Aluminum PCB (Aluminum Printed Circuit Board) is a special type of printed circuit board with an aluminum alloy base. Its core structure consists of a “circuit layer – insulating layer – aluminum base layer” composite, with efficient heat dissipation as its core advantage, distinguishing it from traditional FR-4 substrates (fiberglass base with poor heat dissipation). It is designed to solve the heat dissipation problem of high-power electronic components (such as LEDs and power chips), preventing performance degradation or failure due to overheating.

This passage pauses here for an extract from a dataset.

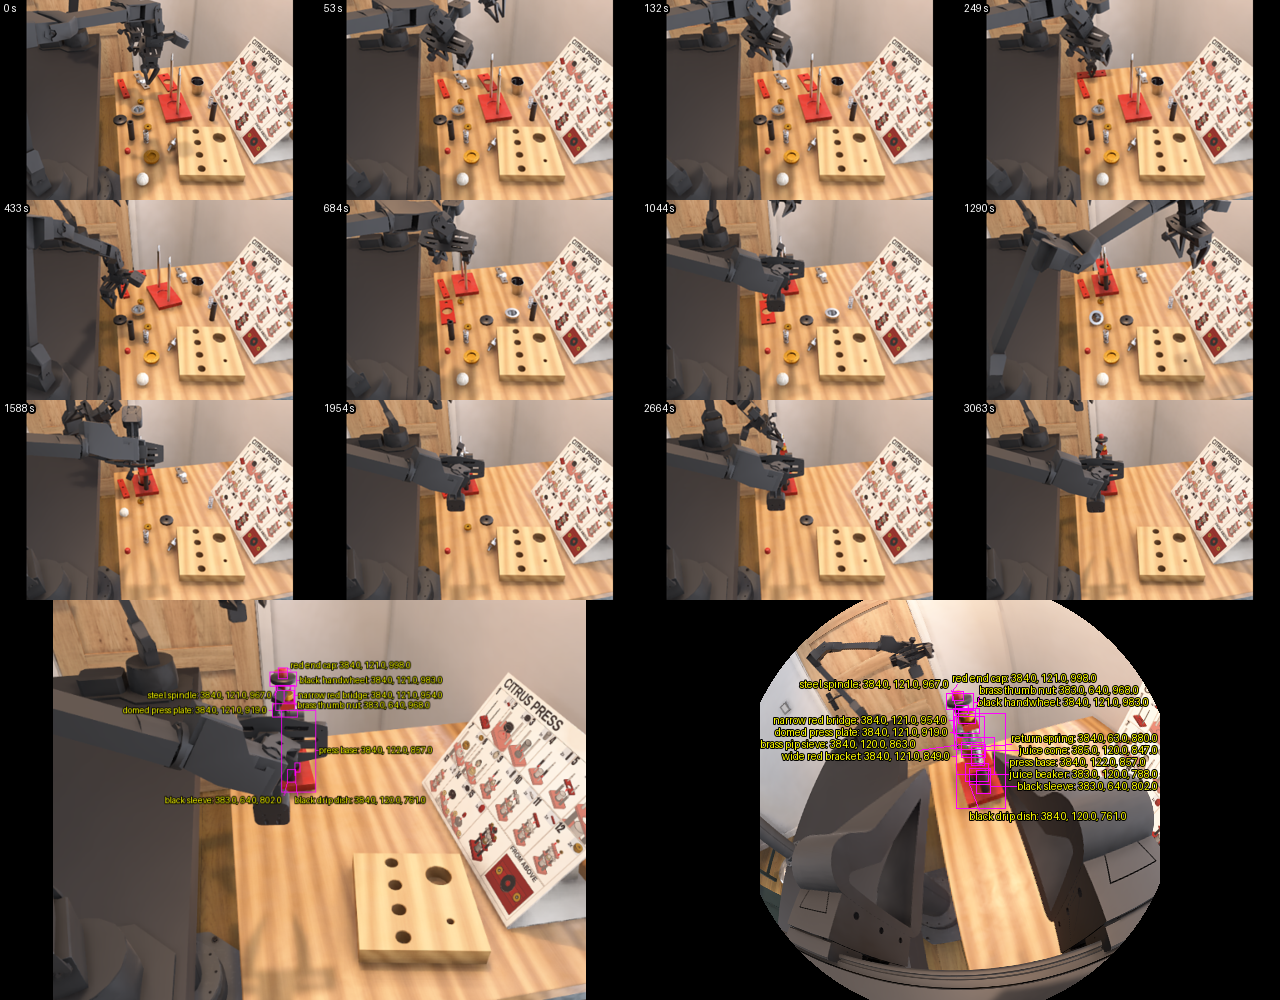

How do aluminum PCBs work?
The core working principle of Aluminum PCB is “rapid heat conduction and diffusion”, with the specific path as follows:
When electronic components (such as LED chips and power tubes) work, they generate heat, which is transferred to the circuit layer (copper foil) through solder;
The heat is conducted through the copper foil to the insulating layer (which must have high thermal conductivity and insulation properties);
The insulating layer efficiently transfers the heat to the aluminum base layer (the thermal conductivity of aluminum alloy is 10-100 times that of FR-4);
The aluminum base, as a heat dissipation carrier, quickly diffuses the heat to the entire board surface, and finally dissipates it to the environment through natural convection, heat sinks, or fans, completing the heat dissipation cycle.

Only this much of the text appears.